Founded by Azerbaijani ruler of Karabakh – Panah Ali Khan – in 1752, Shusha has been the birthplace of many great Azerbaijani composers, singers, poets and writers – a cradle of Azerbaijani culture and one of the cultural centers of the entire region; so much so that it was called the “Conservatory of the Caucasus”.

Ethnic Armenians lived peacefully and abundantly in Azerbaijan’s Karabakh region, where for much of time and even under Soviet reign, residents enjoyed a relatively prosperous lifestyle, living peacefully together with their ethnic Azerbaijani neighbors. This was changed when members of ultraradical Armenian parties from Armenia and its diaspora decided to make Karabakh part of Armenia and thus started a conflict that would kill and wound tens of thousands of people and ruin the lives of millions for decades to come.  

On May 8, 1992, Shusha was invaded by Armenia. Its entire Azerbaijani population was killed or expelled. They became part of over 800,000 Azerbaijani civilians who were forced out from their homelands as Armenia invaded around 20 percent of Azerbaijan’s sovereign territory. 

Every year since 1992, all Azerbaijanis would say “Next year in Shusha”. This sacred dream finally came true in 2020, when Azerbaijan liberated Shusha and other territories from Armenia’s U.N.-condemned occupation

On this reunion visit after 34 years apart, I drove into Shusha as part of a delegation of faith leaders from Azerbaijan, representing the various denominations of Islam, Judaism and Christianity. Upon first sight, my heart sank, and I was glad not to be the one behind the wheel. The damage inflicted by nearly three decades of brutal occupation has left the beloved capital of Azerbaijani culture in immeasurable disrepair. To see a city that I knew so intimately for many years so utterly changed, entire buildings demolished into dust, and entire streets and homes leveled, was something I will never forget. But I will also never forget the inspiration I saw in the landscape – the lush, green abundance that overwhelms Shusha in a feeling of liveliness and hope. My fellow faith leaders prayed in their respective houses of worship, the Christians in one of the two churches that we visited, and the Muslim leaders, both Shia and Sunni, in two mosques of Shusha.

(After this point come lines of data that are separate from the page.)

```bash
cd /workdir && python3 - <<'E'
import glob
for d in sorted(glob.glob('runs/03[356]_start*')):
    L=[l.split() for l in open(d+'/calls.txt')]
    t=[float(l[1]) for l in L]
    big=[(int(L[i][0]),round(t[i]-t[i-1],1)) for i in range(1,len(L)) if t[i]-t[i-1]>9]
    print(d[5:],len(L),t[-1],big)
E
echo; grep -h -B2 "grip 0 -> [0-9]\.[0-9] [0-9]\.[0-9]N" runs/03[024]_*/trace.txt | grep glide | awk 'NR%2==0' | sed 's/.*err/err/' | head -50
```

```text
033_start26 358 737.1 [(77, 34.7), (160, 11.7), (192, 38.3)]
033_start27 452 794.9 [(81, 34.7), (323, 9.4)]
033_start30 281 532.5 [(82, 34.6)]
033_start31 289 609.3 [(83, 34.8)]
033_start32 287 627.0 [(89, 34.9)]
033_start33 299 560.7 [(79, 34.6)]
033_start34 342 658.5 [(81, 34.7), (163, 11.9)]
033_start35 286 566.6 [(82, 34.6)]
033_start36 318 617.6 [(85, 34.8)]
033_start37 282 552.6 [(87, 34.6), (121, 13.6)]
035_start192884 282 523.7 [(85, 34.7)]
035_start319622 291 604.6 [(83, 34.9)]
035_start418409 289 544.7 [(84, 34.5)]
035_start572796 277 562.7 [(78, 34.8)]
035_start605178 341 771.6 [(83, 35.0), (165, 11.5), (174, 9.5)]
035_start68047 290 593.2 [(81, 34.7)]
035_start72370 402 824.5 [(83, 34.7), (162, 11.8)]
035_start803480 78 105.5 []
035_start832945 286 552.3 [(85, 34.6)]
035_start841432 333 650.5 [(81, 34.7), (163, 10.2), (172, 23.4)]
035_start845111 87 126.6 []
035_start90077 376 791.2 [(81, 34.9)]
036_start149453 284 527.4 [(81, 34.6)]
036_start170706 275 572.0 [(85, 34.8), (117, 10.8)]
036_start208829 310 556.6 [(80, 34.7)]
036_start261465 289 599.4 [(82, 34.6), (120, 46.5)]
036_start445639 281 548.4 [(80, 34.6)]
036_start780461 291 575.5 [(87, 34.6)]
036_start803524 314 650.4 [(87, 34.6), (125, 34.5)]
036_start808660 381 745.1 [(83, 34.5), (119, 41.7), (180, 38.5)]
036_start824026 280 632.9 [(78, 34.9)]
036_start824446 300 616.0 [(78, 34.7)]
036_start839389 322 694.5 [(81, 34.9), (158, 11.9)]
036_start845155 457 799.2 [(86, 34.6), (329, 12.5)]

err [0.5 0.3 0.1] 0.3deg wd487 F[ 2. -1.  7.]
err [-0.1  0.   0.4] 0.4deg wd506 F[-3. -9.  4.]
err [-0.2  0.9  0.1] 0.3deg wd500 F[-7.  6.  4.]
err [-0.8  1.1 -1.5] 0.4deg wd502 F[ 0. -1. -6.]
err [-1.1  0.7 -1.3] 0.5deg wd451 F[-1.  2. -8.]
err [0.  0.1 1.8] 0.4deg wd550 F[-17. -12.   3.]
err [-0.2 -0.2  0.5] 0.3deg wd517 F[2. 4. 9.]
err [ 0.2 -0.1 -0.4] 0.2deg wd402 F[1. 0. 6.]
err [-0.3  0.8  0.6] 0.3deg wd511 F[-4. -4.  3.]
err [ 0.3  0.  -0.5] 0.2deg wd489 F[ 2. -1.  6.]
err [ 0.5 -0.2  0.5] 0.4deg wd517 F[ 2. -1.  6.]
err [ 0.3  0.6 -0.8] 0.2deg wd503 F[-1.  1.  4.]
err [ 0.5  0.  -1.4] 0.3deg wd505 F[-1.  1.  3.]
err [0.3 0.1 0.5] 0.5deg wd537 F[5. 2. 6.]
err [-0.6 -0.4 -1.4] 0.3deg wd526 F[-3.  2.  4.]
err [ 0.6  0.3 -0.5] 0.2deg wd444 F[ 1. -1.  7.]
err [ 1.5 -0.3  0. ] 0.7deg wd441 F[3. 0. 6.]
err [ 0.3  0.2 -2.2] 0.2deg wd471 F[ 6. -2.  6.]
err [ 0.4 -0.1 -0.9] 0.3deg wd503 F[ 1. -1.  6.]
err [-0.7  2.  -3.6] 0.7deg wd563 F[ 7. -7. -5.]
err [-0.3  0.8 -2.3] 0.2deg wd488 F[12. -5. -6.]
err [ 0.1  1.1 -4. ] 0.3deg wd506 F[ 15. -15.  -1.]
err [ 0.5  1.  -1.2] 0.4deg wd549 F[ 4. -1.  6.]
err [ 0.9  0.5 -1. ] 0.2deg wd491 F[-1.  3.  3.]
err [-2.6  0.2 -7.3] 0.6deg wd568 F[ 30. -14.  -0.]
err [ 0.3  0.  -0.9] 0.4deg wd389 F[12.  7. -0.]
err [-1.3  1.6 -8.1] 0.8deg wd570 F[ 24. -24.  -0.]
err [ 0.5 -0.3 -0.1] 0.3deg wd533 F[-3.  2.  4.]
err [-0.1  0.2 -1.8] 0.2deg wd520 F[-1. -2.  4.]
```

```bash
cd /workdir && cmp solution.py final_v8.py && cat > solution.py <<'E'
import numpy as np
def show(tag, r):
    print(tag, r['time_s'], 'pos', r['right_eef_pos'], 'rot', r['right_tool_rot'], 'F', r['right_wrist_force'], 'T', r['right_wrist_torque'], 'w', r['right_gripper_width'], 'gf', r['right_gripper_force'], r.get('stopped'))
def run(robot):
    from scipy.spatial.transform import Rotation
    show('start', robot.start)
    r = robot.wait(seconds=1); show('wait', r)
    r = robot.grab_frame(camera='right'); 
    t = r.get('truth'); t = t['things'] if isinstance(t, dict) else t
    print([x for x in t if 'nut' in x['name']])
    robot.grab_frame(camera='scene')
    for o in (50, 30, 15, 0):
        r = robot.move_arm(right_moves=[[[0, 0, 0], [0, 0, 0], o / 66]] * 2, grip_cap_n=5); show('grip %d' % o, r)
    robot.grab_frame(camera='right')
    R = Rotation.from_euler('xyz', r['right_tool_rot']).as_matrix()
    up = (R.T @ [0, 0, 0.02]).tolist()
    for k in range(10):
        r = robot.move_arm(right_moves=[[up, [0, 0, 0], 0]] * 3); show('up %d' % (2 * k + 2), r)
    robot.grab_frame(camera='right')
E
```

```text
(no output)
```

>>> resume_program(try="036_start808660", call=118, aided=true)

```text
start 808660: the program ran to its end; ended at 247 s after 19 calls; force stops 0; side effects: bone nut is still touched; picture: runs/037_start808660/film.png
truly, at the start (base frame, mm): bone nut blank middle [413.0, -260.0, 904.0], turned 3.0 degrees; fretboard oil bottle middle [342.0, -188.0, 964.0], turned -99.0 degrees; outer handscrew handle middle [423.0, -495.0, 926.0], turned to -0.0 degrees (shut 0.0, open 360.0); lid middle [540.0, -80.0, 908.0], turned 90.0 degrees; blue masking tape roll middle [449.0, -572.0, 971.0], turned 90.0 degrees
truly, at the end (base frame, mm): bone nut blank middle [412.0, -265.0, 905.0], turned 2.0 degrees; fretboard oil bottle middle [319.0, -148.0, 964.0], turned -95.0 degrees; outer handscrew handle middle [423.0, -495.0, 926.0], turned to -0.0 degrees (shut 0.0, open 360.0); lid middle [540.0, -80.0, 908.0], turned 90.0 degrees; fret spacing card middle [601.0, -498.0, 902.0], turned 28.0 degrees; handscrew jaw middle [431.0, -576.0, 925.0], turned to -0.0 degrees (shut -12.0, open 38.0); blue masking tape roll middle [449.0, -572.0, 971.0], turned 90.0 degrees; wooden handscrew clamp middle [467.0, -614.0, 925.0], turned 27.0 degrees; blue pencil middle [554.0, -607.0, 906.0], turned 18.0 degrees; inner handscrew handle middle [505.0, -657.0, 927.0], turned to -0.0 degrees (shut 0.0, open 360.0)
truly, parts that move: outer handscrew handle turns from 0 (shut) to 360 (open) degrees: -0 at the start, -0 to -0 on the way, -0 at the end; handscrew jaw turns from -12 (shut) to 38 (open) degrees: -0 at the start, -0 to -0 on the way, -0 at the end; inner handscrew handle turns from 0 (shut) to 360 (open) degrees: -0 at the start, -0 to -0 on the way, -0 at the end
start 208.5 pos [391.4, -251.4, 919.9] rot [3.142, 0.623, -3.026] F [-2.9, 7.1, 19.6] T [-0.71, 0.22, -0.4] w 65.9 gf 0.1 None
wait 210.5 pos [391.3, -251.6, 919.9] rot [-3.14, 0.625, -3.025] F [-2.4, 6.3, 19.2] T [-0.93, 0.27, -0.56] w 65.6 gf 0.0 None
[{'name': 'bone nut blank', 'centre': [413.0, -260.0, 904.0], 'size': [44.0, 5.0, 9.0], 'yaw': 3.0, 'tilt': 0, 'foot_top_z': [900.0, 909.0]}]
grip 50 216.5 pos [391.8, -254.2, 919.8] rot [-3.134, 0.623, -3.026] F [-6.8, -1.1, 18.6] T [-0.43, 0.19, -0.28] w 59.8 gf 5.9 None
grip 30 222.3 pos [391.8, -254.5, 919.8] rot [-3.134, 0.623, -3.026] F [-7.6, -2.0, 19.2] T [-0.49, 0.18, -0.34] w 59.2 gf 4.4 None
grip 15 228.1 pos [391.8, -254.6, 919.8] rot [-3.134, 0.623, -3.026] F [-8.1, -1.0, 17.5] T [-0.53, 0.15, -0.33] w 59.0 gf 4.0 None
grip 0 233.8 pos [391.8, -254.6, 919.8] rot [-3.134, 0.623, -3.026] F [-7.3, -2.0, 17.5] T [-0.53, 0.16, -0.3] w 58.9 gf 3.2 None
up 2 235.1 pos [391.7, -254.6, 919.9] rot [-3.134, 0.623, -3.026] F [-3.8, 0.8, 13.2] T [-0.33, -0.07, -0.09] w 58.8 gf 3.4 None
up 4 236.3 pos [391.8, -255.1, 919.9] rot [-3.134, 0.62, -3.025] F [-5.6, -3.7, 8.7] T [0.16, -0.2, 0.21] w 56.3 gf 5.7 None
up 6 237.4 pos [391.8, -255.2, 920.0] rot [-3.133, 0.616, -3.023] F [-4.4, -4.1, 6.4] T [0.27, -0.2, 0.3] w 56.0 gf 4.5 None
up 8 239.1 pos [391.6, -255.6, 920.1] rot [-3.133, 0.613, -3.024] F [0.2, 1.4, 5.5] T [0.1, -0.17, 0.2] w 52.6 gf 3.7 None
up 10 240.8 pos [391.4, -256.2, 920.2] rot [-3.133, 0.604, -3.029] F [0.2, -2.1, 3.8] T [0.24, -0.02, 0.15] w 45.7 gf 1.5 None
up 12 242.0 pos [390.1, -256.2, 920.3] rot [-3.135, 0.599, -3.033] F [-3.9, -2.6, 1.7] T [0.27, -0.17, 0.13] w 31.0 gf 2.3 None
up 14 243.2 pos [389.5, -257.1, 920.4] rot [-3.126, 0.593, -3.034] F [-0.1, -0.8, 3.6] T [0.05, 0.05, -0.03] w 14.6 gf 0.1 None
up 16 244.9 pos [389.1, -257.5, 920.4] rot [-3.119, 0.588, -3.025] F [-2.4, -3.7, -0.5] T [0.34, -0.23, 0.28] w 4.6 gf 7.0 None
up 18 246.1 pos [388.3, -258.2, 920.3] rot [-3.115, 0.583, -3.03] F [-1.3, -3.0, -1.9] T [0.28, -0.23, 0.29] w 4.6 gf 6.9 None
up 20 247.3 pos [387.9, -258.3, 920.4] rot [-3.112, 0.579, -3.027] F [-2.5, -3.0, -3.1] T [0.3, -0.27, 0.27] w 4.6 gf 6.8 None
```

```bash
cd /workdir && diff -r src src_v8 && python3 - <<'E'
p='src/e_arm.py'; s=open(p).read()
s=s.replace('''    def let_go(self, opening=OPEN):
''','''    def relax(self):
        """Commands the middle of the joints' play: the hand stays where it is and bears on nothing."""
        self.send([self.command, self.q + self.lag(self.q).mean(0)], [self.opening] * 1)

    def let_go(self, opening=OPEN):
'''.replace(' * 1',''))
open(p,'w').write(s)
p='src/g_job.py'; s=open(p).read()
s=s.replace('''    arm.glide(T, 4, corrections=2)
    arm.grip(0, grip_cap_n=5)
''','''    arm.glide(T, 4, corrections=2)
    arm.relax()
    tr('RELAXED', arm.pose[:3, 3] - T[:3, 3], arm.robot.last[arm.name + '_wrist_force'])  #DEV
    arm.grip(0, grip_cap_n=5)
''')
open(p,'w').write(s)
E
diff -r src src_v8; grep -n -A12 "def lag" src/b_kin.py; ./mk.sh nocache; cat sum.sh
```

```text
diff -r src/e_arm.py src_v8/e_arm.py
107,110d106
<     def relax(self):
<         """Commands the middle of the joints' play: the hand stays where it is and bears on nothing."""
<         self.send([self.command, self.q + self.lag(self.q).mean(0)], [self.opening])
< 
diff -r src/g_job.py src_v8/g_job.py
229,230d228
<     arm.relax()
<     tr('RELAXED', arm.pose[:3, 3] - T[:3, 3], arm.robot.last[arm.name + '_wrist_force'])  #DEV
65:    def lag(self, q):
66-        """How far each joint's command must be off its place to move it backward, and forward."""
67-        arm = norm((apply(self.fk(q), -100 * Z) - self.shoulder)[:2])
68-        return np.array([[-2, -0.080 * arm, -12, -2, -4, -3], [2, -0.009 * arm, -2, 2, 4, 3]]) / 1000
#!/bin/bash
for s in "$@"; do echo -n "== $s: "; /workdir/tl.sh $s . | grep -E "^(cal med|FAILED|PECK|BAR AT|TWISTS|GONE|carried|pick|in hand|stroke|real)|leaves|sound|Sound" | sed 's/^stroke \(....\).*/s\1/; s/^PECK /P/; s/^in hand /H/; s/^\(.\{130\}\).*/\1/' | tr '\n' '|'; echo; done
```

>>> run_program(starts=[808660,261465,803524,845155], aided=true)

The very idea of Shia and Sunni Muslims praying together is practically scandalous in almost every other part of the world, but in Azerbaijan we have a warm tradition of it, which blends seamlessly with our broader commitment to celebrating what is beautiful and peaceful about all religions, and creating a space for it that is sacred, safe and enduring. This explains how Azerbaijan has had a thriving Jewish population for over 2,000 years, and today as I lead the Mountain Jewish community of Baku in this era of limitless possibility, the values that have led us here are perhaps more important today than ever before. The churches and mosques that we visited are undergoing extensive restoration, and the rest of the damage to Shusha wil be repaired as well, but I wonder how we can repair the damage of war and hateful savagery, and if such reparations are even possible. 

Before ending our visit to Shusha, we discussed the possibilities for eternally honoring Albert Agarunov, Azerbaijan’s National Hero, within Shusha. Albert was a Mountain Jew from Baku, who volunteered for the Azerbaijani Army in the early 1990’s to protect his beloved Azerbaijan from the invading army, and was considered a remarkable marksman and tankist, an unmatchably brave soldier, and a warm and caring friend. Albert was one of the last men standing in Shusha, before it was overtaken, and he lost his life because he left the safety of his tank to navigate the driver around the dead bodies strewn across the streets in Shusha. Albert was posthumously awarded the highest honor for a military hero by Azerbaijan, the title of National Hero, and is buried at the  Martyrs’ Lane. In 2019, his statue was unveiled in Baku on a street that was named after him.

Home now in Baku, I can’t wait to go back. And as I reflect on this visit, my prayer is that all of the beauty will fully return to Shusha, the beauty that is the landscape and architecture, its rich colors, sounds and aromas, and amazing diversity – and that it will return as a true center of culture.